In the metallurgical industries sector, Egyptalum in Nagaa Hammadi witnessed several development and expansion projects, including the operation of a new aluminum wire production line with a capacity of 60,000 tons per year, projects to produce pharmaceutical packaging discs, cold rolling, alumina silos, aluminum scrap recycling, and rehabilitation of the current smelter to ensure production continuity until 2045. An agreement was also signed to establish a 1 GW solar power plant in cooperation with Scatec of Norway, with investments of USD 650 million, to supply the complex with clean energy, supporting environmental sustainability and export growth. Work also progressed on the phosphate ore upgrading project in partnership with Wilson (India). The steel and cast iron foundry at Delta Steel Company was operated with a capacity of 10,000 tons per year, and the fifth furnace project at the Egyptian Ferroalloys Company is being prepared to increase production by 30%, with a capacity of 15,000 tons per year.
In the chemical industries sector, progress continued on the ammonia compressor rehabilitation project at El Nasr Fertilizers Company in Suez, aiming to double production capacity to 400 tons per day, with trial operations expected in March 2026. Work also accelerated on the nitric acid and ammonium nitrate project at KIMA, including a 600-ton/day nitric acid unit and an 800-ton/day ammonium nitrate unit. A LED lighting components production line at Niaza was launched in May 2025, and the production of 200,000 rail fasteners for the high-speed rail project was awarded to Sigwart Company, valued at EGP 740 million. Contracts were signed in August 2025 with Capsom (China) for Egypt’s first chlorine granules factory, and financing agreements were concluded with the National Bank of Egypt and CIB in November 2025.
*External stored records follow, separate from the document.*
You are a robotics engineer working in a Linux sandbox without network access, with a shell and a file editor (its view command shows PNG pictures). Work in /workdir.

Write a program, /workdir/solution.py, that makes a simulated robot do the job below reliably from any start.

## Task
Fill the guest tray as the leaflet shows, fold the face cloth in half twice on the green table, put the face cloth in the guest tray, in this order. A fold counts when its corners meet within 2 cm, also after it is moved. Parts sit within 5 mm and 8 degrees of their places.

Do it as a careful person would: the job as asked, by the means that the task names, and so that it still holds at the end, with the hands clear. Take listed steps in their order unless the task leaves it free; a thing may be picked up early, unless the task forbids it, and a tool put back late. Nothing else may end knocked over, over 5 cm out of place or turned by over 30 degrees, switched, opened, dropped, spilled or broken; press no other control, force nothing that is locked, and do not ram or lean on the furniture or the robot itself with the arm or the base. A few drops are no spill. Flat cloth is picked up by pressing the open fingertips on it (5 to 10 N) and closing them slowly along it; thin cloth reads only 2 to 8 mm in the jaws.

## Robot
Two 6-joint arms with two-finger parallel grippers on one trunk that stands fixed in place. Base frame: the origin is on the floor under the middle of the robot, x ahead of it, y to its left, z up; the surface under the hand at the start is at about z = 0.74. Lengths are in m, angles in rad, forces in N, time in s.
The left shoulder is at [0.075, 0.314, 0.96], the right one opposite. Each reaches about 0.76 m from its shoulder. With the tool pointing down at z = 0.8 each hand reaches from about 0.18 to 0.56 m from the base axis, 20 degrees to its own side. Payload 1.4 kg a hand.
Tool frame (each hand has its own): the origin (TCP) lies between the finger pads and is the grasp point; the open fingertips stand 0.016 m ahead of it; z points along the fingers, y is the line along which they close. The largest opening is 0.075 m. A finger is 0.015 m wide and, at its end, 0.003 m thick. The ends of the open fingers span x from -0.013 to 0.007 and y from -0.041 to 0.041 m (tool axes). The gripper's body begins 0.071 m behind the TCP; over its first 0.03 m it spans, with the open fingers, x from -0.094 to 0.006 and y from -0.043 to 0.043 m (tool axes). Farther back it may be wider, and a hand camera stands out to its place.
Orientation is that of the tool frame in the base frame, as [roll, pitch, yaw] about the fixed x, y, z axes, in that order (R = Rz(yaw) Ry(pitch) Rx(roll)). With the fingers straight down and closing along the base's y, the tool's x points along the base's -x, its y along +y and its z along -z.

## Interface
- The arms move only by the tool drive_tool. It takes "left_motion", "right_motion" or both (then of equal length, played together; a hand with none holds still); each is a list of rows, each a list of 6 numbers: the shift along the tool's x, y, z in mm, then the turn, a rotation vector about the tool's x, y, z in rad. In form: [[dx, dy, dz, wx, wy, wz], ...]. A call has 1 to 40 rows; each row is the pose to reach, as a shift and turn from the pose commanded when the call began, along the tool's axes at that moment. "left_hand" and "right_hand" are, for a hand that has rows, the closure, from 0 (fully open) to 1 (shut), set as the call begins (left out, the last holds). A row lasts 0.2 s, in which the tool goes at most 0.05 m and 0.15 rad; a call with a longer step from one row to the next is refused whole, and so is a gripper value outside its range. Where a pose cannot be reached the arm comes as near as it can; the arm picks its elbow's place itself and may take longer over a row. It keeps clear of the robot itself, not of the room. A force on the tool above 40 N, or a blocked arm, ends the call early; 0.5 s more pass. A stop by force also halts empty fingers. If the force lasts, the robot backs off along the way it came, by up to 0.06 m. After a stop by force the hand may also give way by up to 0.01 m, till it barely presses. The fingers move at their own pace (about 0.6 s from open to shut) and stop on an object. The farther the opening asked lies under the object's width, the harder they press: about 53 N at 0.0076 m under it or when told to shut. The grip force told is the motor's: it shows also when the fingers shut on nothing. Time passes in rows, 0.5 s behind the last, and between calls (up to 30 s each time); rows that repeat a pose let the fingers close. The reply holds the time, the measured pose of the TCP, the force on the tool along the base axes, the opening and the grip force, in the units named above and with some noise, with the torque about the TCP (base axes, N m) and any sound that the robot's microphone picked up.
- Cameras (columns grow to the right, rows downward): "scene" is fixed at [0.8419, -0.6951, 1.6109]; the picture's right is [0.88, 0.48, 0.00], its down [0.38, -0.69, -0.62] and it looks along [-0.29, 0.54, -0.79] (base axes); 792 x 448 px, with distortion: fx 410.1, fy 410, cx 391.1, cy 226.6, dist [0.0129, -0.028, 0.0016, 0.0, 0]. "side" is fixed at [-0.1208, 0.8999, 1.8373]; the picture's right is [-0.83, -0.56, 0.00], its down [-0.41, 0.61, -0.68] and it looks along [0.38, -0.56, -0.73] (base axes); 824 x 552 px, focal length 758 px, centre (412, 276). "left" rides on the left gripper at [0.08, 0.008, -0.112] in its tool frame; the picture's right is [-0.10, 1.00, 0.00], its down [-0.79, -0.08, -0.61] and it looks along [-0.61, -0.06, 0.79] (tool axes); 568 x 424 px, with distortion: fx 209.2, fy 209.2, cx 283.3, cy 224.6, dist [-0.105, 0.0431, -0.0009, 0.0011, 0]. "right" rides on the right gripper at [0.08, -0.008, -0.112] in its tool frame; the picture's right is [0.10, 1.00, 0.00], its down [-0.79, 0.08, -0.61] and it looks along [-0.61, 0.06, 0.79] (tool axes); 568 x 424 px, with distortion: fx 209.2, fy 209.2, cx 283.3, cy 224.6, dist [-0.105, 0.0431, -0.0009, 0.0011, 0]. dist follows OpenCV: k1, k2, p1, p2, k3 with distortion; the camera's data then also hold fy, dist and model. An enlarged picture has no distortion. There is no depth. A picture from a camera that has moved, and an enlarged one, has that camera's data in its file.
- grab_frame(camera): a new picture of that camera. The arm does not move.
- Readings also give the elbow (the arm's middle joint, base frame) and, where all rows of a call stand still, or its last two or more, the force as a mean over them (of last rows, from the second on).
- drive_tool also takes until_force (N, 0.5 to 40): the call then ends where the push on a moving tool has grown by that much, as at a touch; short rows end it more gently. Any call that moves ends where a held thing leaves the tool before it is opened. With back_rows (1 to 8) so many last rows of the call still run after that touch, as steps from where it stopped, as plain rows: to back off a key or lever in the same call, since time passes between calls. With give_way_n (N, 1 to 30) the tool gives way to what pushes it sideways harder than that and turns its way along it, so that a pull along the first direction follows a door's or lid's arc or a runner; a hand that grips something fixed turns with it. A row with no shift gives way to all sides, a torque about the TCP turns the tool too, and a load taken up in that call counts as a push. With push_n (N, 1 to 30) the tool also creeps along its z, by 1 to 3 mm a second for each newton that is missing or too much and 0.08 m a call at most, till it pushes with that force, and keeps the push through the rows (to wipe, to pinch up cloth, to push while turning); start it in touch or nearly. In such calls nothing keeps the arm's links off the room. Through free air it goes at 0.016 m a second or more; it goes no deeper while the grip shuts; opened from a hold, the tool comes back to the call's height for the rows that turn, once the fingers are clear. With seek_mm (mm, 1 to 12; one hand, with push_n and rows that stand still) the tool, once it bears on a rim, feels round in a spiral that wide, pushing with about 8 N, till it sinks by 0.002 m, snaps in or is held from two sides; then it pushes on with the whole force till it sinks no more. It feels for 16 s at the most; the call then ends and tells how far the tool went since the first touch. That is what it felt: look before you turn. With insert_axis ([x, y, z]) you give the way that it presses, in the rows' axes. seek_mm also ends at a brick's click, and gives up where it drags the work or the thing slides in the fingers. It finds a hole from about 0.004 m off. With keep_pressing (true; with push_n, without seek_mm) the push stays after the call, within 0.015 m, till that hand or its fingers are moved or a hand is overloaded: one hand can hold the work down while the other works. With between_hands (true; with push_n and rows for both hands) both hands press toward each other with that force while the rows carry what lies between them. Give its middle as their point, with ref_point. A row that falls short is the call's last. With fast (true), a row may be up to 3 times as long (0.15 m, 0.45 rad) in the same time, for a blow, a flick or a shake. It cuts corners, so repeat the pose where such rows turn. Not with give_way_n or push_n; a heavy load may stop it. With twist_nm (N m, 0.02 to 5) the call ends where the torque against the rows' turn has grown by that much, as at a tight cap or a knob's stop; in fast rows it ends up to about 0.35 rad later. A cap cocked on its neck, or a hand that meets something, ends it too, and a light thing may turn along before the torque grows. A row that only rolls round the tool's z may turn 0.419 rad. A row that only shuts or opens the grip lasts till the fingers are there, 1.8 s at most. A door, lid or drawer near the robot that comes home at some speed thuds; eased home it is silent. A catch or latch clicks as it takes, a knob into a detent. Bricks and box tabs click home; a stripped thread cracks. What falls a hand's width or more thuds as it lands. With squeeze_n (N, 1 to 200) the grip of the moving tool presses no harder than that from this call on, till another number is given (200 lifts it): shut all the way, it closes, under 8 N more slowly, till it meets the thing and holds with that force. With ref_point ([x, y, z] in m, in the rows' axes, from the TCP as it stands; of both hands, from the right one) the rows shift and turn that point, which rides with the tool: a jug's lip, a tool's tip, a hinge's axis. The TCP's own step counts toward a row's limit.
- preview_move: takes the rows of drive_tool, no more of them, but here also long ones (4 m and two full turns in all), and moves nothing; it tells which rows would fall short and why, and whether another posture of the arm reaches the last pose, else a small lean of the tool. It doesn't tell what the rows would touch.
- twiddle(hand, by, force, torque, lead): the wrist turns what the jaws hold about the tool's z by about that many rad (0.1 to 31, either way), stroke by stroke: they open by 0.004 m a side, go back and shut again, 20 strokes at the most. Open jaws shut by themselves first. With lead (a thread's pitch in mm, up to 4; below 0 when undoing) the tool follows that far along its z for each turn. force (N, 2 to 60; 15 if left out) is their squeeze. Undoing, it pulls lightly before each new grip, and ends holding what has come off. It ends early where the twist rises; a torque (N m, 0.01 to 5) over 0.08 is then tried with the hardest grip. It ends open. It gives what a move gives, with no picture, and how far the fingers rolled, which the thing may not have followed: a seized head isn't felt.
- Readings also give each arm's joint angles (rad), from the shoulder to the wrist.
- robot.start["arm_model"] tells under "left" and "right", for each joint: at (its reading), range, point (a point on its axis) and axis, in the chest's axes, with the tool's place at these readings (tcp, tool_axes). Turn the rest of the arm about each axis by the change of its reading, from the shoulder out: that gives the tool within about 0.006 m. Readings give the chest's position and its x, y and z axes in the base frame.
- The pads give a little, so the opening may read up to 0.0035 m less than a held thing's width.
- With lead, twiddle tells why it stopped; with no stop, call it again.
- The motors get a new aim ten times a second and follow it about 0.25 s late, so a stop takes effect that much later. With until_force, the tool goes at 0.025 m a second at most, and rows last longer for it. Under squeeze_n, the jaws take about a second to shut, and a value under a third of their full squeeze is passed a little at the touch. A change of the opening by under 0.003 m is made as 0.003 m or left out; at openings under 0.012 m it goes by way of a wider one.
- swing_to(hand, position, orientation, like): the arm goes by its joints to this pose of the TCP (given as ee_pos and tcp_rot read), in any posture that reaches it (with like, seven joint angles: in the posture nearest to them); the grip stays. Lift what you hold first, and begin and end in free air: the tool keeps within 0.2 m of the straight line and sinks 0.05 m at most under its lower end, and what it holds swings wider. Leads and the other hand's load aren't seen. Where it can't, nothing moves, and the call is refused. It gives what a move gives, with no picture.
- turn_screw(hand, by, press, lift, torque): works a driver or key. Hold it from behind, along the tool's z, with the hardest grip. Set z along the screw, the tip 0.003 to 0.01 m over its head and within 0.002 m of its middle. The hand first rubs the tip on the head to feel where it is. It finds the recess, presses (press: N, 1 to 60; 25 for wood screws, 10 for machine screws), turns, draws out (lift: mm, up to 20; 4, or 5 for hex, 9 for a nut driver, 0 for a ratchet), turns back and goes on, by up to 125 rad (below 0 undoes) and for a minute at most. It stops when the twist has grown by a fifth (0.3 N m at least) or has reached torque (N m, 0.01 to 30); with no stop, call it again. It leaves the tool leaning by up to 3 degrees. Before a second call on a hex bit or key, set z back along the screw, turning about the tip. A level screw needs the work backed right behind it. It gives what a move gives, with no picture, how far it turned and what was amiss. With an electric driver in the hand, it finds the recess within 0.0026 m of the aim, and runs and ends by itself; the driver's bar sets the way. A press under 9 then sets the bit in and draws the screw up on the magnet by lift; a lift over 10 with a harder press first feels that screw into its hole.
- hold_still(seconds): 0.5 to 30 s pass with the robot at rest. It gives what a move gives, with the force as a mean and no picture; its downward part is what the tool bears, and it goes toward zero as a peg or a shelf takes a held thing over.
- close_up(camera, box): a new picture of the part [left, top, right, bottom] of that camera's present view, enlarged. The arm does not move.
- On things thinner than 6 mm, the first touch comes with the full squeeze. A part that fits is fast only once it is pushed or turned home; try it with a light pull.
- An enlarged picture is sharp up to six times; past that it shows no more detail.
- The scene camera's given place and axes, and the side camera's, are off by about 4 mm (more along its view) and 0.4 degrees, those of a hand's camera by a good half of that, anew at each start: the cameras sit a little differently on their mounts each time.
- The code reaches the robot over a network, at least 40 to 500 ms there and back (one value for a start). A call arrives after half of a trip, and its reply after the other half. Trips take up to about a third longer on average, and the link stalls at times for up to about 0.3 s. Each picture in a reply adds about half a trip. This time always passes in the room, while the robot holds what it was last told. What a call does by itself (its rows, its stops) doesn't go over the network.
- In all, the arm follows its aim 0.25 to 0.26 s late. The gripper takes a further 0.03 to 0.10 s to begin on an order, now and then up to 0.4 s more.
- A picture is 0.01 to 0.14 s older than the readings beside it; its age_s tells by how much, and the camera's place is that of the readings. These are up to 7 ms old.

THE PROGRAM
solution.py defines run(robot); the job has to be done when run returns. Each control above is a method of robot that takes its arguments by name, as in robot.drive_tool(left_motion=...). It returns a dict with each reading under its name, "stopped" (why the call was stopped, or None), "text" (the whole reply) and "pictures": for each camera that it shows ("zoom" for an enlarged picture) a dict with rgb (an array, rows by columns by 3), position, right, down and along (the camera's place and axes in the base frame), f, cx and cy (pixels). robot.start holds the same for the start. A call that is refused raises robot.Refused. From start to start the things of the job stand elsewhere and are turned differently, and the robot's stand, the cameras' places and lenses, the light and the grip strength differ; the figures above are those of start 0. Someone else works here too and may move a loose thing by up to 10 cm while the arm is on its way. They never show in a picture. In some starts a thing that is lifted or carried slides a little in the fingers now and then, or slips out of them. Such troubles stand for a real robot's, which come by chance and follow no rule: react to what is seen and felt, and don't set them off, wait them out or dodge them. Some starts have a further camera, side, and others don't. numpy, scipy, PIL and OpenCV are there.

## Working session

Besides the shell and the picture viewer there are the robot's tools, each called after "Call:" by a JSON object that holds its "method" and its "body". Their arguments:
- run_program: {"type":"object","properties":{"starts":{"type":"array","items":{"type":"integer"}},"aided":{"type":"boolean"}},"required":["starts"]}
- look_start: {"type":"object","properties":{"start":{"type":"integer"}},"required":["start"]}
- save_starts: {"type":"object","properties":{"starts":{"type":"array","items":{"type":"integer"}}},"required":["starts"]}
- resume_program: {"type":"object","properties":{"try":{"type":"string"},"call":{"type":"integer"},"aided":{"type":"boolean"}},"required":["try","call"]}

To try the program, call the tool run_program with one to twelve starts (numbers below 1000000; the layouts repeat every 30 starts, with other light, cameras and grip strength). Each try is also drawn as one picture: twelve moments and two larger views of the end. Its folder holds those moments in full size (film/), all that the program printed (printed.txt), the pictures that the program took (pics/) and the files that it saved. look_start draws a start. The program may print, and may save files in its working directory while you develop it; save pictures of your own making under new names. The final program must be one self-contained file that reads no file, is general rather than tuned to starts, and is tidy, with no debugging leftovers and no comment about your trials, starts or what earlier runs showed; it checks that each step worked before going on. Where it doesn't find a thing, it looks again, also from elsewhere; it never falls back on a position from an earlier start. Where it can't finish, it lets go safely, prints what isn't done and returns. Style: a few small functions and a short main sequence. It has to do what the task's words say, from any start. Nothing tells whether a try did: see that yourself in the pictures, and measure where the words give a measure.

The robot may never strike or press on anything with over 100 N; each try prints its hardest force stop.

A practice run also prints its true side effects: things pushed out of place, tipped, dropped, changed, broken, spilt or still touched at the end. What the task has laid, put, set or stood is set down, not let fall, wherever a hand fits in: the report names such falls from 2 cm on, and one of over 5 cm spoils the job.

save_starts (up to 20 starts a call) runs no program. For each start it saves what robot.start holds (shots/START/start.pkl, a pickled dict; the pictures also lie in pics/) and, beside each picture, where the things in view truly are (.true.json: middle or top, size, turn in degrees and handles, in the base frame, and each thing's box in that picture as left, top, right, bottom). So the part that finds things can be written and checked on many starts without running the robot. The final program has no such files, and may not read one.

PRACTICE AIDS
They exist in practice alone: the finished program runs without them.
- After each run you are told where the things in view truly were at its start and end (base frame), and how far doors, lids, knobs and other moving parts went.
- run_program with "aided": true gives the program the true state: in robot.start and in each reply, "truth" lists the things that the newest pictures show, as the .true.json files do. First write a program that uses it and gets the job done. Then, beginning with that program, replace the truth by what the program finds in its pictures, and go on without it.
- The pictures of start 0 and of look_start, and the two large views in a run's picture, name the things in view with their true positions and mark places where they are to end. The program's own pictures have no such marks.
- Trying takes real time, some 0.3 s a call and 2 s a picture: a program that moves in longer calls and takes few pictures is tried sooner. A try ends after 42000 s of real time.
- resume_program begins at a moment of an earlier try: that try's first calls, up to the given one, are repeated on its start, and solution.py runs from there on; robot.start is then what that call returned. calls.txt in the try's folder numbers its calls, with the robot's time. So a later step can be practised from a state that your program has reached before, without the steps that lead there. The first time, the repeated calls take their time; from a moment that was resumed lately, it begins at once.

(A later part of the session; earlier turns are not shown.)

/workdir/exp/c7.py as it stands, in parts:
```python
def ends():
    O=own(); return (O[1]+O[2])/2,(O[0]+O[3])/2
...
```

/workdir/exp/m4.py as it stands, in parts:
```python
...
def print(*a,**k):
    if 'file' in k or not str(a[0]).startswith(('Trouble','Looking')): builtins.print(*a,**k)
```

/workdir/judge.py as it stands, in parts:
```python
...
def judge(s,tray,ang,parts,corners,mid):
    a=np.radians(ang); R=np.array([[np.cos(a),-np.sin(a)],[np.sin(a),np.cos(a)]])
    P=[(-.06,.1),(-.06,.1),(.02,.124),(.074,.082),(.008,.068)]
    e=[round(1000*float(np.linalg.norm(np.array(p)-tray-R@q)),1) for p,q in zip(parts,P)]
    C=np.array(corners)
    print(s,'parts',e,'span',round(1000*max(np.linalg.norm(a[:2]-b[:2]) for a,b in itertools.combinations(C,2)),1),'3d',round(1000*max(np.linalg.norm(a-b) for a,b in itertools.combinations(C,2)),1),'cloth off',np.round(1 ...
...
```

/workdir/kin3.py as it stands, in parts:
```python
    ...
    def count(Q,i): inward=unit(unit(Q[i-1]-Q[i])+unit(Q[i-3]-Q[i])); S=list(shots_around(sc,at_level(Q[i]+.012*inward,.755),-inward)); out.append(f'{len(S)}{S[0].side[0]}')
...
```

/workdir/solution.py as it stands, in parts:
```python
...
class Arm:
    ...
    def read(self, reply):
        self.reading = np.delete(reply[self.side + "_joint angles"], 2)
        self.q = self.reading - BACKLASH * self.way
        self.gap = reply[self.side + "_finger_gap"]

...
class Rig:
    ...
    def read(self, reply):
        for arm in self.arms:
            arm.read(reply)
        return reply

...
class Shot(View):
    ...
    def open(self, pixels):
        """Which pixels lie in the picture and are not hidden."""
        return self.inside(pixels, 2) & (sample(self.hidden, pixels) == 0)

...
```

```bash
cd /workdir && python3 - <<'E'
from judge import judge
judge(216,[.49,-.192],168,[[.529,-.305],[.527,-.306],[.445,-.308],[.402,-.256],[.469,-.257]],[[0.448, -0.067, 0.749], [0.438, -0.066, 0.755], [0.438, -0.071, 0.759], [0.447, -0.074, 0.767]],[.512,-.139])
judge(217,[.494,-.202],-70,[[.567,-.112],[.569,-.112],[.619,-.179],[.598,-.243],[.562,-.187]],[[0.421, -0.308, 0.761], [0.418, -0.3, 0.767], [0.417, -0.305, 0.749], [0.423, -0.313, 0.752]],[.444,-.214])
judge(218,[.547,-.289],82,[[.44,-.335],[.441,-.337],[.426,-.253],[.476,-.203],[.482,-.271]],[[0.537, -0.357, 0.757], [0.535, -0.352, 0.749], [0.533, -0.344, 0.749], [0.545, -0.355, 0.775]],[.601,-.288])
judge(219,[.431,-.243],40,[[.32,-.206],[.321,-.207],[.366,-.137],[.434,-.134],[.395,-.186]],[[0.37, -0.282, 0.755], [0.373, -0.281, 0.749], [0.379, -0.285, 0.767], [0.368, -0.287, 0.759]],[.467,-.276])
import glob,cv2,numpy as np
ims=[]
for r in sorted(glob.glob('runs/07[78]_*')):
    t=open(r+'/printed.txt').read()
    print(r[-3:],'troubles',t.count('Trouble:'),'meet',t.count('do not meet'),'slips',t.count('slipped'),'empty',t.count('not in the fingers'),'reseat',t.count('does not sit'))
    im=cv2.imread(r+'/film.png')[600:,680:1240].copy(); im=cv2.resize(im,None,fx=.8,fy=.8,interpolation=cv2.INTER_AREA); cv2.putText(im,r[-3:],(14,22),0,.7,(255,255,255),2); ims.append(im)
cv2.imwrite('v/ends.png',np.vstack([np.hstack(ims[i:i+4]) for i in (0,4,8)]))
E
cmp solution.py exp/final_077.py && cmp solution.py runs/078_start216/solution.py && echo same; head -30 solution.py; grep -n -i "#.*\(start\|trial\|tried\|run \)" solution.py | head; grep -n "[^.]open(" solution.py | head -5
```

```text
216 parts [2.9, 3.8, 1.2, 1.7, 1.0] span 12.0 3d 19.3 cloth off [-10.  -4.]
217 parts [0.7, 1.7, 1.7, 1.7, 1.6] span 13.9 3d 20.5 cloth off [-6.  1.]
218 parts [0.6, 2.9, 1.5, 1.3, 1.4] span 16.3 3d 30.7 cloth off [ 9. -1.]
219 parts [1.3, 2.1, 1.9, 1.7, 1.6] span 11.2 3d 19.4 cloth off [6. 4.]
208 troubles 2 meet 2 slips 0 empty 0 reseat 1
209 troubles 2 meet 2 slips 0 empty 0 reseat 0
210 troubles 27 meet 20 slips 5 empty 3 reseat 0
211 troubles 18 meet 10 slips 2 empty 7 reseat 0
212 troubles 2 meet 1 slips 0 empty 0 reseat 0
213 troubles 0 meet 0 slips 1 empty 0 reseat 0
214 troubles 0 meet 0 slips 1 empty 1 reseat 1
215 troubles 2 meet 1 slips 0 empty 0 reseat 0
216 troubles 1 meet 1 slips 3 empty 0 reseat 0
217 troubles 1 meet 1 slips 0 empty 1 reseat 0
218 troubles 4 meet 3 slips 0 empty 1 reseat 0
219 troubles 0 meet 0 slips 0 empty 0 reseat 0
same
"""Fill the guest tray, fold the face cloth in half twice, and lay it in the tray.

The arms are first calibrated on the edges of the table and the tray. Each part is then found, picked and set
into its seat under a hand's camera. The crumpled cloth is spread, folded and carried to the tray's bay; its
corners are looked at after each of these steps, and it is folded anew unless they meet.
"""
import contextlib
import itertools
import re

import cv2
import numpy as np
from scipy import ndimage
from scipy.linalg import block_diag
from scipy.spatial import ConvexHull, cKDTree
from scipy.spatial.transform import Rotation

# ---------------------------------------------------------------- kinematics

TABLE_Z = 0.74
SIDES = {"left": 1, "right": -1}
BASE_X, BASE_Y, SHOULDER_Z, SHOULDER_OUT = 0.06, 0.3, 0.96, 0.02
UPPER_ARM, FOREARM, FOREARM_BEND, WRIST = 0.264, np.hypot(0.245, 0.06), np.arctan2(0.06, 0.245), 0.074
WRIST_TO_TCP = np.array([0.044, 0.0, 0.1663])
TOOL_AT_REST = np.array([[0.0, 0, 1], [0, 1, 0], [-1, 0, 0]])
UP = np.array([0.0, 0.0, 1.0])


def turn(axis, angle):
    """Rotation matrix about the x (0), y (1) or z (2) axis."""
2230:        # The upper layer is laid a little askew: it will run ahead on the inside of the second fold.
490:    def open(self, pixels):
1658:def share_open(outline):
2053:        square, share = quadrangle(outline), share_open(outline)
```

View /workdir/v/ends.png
In the tourism and hotels sector, the Ministry continued to maximize returns on tourism assets through hotel development, including the completion and operation of hotels in Ras El Bar and Abu Simbel, launching the revival of the historic Continental Hotel in downtown Cairo under the Taj brand, accelerating work on the Shepheard Hotel, expanding hotel capacity in several locations, and upgrading tourism transport fleets. In the construction and real estate development sector, affiliated companies continued implementing major national projects, including “Haya Karima”, expanding operations abroad, and achieving notable progress in real estate development projects. Highlights include launching a new visual identity for Misr Al Gadida Company, reopening Ghurnata Palace on its 120th anniversary, and launching the “Jadinah” project in New Heliopolis. In conclusion, the 2025 achievements affirm the Ministry of Public Business Sector’s commitment to continuing comprehensive reform and development, maximizing the value of state assets, strengthening partnerships with the private sector, and attracting international investments—supporting the national economy and achieving sustainable development within the framework of the New Republic.